Farkında olmak, duyarlı olmak, bir anlamda dikkatli olmak, suyun yüzeyine düşen küçücük bir damlaya tepki gösterebilmesi, dalgalanması gibidir. Bir anlamda hiçbir şey düşünmeden “seyredebilme” becerisidir diyebiliriz. “Damla göle düştüğü” anda zihin onu fark eder ve ona odaklanır, fenomeni daha kapsamlı incelemek için gerekli hazırlıkları yapar. Artık detaylarıyla, bağlantılarıyla, iç ve dış dinamikleriyle kapsamlı, derin derin düşünmenin, ibret almanın, değerlendirmenin zamanıdır. Ağacı da ormanı da görmenin zamanıdır.
Farkında olan zihnin fark ettiğini doğru anlamlandırması gerekmektedir. İşte bu noktada akıl kullanılmalı ve elde edilen veri doğru değerlendirilmelidir. Bunun için de elde mukayese edilecek doğru bilgiler olmalıdır. Farabi’nin dediği gibi “Önce doğruyu bilmek gerekir. Doğru bilinirse yanlış da bilinir, ama önce yanlış bilinirse, doğruya ulaşılamaz.”
Peki,dini açıdan baktığımızda, doğru bilginin kaynağı nedir. Tabii ki en temeldeki kaynak, mutlak bilginin sahibinden gelen vahiy olmalıdır. Yani Kuran temelinde bir farkındalığa sahip olmalıyız. Bu kaynağı temel alarak ürettiğimiz her türlü bilgi ise ne kadar akıl kullanılarak üretilirse üretilsin, sorgulanabilirlik özelliğini korur.
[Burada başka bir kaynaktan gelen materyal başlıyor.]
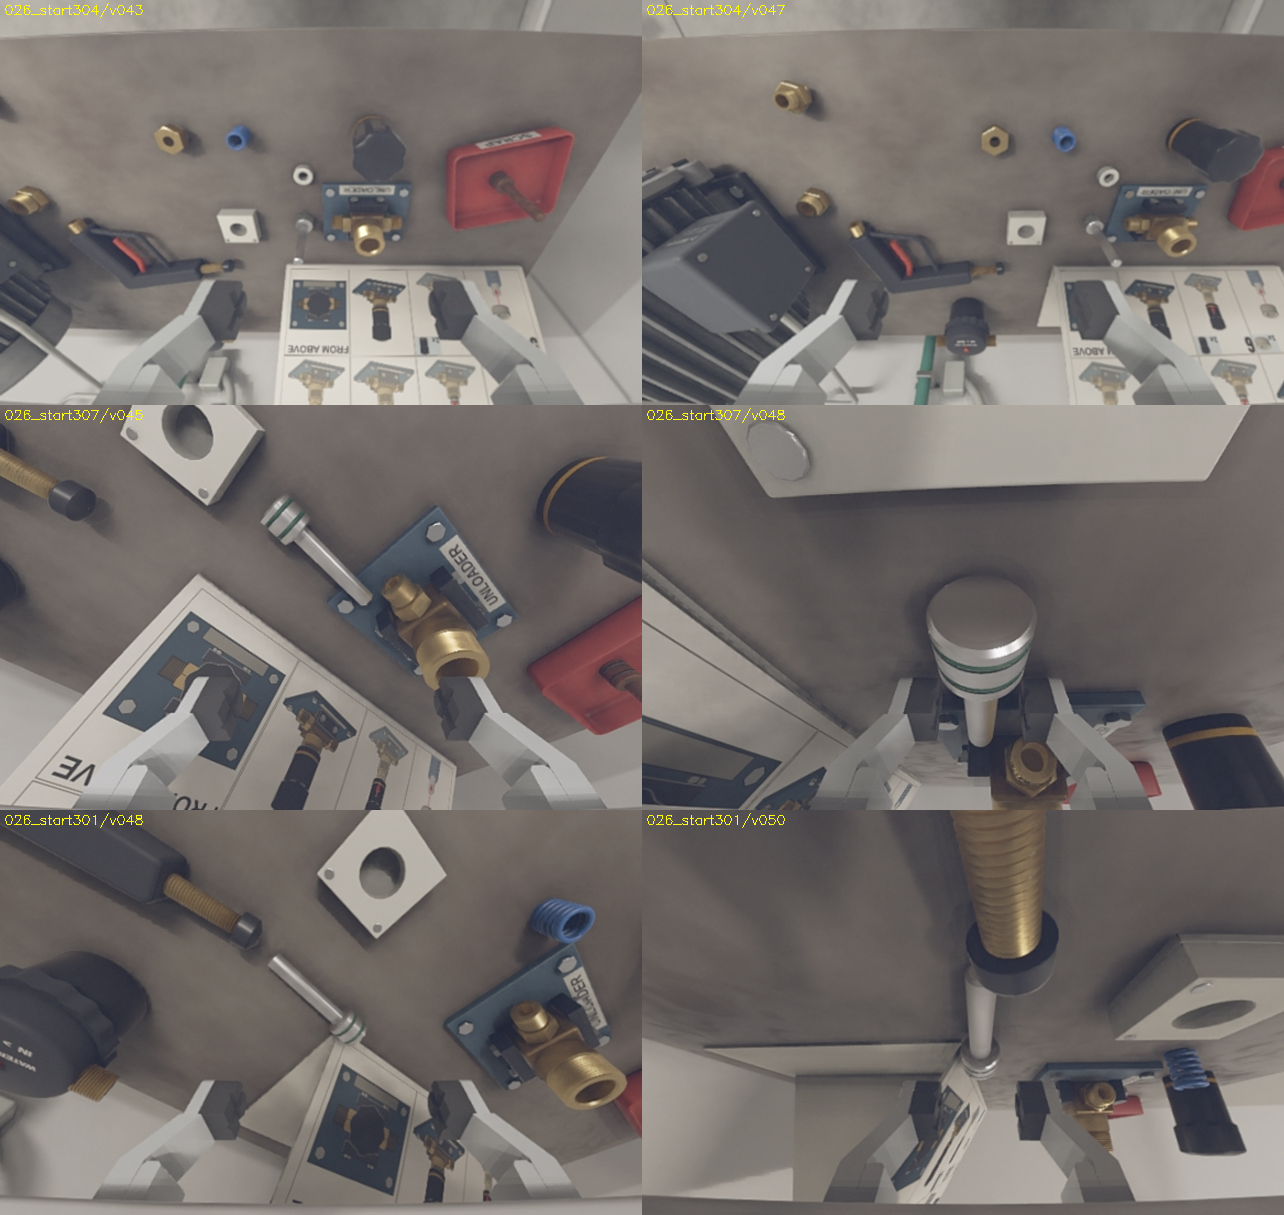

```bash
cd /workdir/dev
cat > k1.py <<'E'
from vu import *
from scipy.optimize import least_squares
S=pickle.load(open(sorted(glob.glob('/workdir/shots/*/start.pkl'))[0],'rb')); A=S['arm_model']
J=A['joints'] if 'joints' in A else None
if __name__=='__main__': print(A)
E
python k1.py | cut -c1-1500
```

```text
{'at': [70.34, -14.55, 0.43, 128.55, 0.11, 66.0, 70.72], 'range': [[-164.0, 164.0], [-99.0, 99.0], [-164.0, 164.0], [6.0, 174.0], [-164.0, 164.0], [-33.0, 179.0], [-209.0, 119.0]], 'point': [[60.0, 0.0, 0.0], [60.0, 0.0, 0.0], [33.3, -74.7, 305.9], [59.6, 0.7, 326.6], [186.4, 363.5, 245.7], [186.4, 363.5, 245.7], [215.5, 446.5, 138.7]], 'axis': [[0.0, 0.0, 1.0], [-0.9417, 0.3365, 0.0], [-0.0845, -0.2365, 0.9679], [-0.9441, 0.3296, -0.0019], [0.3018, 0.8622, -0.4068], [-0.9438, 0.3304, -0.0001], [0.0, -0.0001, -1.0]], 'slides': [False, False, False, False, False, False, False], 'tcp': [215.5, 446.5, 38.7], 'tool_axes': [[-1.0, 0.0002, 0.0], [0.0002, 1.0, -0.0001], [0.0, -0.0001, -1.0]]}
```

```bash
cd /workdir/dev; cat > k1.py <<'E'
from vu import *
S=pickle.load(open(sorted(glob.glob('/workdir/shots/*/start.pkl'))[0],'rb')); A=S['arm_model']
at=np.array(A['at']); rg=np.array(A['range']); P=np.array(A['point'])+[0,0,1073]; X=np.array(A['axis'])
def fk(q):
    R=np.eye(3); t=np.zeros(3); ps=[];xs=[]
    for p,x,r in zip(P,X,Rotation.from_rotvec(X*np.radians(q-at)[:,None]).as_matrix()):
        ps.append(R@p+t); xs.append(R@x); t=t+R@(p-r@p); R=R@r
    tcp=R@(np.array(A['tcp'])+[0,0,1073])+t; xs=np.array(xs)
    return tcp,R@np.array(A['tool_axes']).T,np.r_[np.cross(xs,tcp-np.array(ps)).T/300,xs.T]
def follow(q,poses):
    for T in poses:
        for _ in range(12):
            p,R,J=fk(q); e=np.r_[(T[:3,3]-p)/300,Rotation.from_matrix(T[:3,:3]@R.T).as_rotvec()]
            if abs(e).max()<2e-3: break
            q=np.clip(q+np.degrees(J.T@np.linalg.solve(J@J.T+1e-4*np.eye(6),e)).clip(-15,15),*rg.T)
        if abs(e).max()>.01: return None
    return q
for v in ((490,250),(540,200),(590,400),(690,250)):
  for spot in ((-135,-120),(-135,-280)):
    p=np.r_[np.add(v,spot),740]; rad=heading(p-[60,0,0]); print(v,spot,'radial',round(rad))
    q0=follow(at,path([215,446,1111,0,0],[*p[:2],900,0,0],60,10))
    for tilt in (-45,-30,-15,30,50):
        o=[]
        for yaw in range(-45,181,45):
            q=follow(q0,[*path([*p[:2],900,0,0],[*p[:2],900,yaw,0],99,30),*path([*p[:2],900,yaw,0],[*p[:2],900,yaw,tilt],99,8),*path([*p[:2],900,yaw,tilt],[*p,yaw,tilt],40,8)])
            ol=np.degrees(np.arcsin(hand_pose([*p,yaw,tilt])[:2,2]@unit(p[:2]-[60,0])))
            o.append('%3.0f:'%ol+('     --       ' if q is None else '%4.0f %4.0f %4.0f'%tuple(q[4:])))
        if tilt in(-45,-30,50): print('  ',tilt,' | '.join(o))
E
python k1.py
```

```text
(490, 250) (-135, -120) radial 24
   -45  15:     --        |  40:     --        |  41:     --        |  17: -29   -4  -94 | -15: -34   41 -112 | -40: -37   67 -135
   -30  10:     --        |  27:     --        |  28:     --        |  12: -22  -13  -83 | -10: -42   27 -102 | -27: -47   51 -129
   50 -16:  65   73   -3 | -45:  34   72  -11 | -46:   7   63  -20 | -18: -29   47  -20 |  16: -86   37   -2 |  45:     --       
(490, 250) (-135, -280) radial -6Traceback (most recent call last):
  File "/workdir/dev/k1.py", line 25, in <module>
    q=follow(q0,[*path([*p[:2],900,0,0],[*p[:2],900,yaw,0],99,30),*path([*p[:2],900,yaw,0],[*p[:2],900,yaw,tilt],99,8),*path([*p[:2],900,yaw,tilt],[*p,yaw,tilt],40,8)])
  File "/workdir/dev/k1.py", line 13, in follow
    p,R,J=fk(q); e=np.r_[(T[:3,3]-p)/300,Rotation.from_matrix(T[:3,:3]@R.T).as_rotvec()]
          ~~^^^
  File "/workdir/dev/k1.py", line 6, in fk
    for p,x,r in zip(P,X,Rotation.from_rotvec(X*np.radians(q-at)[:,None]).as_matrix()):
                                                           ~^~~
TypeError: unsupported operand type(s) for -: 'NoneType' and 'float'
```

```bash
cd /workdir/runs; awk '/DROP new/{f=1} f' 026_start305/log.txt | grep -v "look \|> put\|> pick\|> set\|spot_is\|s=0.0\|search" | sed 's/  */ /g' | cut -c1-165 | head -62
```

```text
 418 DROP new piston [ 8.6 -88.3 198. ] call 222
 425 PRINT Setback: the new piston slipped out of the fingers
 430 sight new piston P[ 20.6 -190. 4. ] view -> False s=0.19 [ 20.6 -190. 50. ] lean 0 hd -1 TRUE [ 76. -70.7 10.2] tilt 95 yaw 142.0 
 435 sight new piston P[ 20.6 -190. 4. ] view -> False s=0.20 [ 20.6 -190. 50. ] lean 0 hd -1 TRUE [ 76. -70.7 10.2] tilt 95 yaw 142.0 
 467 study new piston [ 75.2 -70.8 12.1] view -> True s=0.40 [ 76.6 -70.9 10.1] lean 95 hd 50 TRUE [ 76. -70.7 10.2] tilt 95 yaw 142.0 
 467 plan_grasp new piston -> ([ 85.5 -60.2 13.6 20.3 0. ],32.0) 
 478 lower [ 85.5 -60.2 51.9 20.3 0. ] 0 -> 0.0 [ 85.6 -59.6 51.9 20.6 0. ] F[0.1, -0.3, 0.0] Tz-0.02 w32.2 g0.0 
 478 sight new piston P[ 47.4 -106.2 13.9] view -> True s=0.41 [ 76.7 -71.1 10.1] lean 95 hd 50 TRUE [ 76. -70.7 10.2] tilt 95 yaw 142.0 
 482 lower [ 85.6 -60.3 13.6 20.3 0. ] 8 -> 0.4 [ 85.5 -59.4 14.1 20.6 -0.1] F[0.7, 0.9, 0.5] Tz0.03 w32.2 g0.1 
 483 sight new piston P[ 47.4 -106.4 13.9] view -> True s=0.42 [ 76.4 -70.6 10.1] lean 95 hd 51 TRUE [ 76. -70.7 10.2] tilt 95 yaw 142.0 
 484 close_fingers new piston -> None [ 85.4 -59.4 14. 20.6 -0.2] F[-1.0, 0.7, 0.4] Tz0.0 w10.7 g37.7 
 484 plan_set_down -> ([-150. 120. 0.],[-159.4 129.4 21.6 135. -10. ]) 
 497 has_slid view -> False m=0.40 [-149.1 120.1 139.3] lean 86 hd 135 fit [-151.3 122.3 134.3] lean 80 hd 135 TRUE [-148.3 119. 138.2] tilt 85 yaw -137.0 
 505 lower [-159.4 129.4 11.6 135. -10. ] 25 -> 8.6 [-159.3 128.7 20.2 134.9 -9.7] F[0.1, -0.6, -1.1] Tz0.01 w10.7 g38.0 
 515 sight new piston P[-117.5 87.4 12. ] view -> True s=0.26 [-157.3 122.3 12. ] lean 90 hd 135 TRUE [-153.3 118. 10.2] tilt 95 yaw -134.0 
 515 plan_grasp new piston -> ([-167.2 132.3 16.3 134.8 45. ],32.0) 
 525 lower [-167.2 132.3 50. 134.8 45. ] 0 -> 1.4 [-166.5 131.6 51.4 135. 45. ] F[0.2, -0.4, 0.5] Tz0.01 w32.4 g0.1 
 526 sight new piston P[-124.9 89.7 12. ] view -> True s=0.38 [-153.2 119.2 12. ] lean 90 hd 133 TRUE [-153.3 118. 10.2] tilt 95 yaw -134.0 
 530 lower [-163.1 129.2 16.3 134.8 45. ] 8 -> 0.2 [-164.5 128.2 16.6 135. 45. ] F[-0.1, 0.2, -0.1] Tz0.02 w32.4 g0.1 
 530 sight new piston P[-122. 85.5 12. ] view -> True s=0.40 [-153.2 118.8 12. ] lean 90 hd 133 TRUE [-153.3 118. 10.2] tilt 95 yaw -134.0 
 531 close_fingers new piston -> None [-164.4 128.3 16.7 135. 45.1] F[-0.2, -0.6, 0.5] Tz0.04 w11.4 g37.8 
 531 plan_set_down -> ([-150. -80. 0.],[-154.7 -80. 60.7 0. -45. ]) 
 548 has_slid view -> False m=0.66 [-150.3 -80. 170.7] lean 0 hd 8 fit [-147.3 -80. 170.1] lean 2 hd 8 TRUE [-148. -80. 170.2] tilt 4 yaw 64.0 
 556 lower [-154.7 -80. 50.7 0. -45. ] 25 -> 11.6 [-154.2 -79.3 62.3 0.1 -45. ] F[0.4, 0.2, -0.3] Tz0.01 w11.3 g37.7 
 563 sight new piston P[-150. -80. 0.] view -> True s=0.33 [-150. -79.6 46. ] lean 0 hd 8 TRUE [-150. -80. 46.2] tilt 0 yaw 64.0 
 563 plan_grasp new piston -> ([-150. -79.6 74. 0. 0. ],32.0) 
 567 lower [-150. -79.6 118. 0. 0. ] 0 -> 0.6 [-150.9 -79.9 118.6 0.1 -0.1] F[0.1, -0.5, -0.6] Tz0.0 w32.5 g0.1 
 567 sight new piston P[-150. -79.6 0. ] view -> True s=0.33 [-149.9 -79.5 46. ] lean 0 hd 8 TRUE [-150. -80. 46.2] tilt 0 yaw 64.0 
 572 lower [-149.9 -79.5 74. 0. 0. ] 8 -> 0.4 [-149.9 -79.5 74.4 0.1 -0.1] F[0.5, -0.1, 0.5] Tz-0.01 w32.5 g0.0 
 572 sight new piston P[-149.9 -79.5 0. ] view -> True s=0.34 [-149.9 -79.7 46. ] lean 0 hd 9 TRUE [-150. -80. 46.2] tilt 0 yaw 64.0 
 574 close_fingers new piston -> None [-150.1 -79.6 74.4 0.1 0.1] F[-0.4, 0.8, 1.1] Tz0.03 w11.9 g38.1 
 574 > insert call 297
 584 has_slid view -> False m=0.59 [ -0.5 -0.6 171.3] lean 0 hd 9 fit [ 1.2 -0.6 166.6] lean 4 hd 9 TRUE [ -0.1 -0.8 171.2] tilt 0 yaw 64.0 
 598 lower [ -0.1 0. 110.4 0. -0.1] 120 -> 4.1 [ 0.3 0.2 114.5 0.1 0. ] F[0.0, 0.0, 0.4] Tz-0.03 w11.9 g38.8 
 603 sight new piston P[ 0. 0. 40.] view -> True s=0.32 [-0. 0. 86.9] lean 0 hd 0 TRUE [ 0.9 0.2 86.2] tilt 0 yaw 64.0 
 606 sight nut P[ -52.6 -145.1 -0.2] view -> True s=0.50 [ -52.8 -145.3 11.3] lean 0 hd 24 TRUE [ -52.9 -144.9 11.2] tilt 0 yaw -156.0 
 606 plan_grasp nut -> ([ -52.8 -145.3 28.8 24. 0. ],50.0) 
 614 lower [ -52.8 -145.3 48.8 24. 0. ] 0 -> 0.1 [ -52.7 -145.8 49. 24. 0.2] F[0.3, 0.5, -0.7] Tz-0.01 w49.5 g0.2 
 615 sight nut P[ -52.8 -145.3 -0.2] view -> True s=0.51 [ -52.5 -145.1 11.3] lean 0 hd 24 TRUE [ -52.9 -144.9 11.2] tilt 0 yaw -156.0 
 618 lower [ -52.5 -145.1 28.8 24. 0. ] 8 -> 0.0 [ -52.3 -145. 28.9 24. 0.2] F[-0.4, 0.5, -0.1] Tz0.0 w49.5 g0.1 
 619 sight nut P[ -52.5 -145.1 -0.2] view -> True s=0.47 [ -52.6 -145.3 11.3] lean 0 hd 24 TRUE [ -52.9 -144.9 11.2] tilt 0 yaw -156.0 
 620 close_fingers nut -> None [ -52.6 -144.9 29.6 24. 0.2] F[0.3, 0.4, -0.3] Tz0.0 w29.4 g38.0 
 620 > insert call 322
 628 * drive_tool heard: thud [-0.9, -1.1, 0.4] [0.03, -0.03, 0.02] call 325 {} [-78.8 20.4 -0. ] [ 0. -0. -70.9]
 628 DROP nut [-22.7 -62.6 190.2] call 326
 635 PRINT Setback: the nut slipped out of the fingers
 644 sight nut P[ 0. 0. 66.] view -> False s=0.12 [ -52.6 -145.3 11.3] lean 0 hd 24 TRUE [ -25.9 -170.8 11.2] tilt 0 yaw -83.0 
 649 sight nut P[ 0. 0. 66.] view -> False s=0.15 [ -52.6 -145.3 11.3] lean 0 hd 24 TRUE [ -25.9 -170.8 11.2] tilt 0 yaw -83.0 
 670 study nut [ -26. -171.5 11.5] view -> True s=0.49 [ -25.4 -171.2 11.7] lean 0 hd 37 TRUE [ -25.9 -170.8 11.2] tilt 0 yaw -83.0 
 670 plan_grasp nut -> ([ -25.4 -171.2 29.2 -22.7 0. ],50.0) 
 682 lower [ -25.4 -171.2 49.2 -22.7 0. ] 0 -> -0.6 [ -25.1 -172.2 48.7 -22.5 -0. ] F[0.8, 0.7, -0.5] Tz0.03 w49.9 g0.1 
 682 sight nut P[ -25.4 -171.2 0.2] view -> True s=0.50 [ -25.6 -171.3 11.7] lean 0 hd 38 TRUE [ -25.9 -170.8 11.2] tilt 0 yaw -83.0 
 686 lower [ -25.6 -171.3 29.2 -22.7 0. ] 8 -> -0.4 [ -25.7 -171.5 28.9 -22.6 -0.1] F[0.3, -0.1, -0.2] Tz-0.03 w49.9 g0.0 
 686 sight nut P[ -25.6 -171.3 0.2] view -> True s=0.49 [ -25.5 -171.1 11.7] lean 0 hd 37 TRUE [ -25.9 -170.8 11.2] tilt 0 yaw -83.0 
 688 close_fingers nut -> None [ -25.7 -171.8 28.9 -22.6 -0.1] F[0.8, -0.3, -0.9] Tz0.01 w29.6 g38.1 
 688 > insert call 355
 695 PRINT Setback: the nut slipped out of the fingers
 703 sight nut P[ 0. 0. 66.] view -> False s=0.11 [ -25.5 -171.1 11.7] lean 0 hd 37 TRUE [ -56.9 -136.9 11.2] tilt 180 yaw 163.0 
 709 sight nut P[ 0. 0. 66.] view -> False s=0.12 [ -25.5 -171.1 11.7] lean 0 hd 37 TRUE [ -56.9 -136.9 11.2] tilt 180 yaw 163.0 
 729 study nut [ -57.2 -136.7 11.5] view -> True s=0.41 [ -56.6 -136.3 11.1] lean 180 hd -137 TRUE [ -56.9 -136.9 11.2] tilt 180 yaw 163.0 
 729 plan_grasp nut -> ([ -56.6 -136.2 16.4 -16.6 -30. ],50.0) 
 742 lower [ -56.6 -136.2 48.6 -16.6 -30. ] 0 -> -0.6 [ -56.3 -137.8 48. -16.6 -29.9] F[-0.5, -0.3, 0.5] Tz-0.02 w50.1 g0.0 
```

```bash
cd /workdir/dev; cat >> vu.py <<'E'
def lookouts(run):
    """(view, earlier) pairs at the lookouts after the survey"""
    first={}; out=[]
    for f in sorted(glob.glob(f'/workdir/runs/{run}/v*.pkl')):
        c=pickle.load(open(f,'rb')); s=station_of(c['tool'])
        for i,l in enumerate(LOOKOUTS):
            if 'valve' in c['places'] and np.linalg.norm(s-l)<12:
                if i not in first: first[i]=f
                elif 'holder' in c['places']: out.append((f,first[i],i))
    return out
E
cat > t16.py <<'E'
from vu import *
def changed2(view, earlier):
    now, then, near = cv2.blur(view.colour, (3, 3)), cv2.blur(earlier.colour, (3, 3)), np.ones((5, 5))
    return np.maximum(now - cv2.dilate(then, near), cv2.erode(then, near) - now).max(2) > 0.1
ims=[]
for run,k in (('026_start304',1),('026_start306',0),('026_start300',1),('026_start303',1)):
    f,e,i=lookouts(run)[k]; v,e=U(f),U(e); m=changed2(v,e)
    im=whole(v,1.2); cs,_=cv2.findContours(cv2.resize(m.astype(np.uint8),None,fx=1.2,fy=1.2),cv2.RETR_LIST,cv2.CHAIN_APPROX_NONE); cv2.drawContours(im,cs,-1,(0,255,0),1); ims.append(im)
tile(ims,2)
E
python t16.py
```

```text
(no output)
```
Bu sorgulanabilirliğin nedeni bu bilgilerin mutlaka hatalı olması gerektiğinden değil, yukarıda da belirttiğimiz gibi zihnin koşullu bir yapıda olmasındandır. Bu koşullu yapı vahyin de koşullu olarak algılanması demektir.
Ancak aklın, vahiy doğrultusunda sürekli kullanımı zihnin sürekli olarak temiz bilgi doğrultusunda tekamül etmesini sağlayacaktır. Bir benzetme yaparsak, büyük kirli bir havuzun küçük bir filtre ile zamanla temizlenmesi gibi. Başlangıçta balçık halindeki bir havuzda aklın çalışması zor olacak ama akıl çalışıp havuzu temizledikçe kendiside daha iyi çalışmak için ortam bulacaktır. Çamurdan özgürleştiği oranda başarılı olacaktır.
Sad 29: Kutsal/bereketli bir Kitap bu; sana indirdik ki onu, ayetlerini derin derin düşünsünler ve öğüt alabilsin temiz özlüler.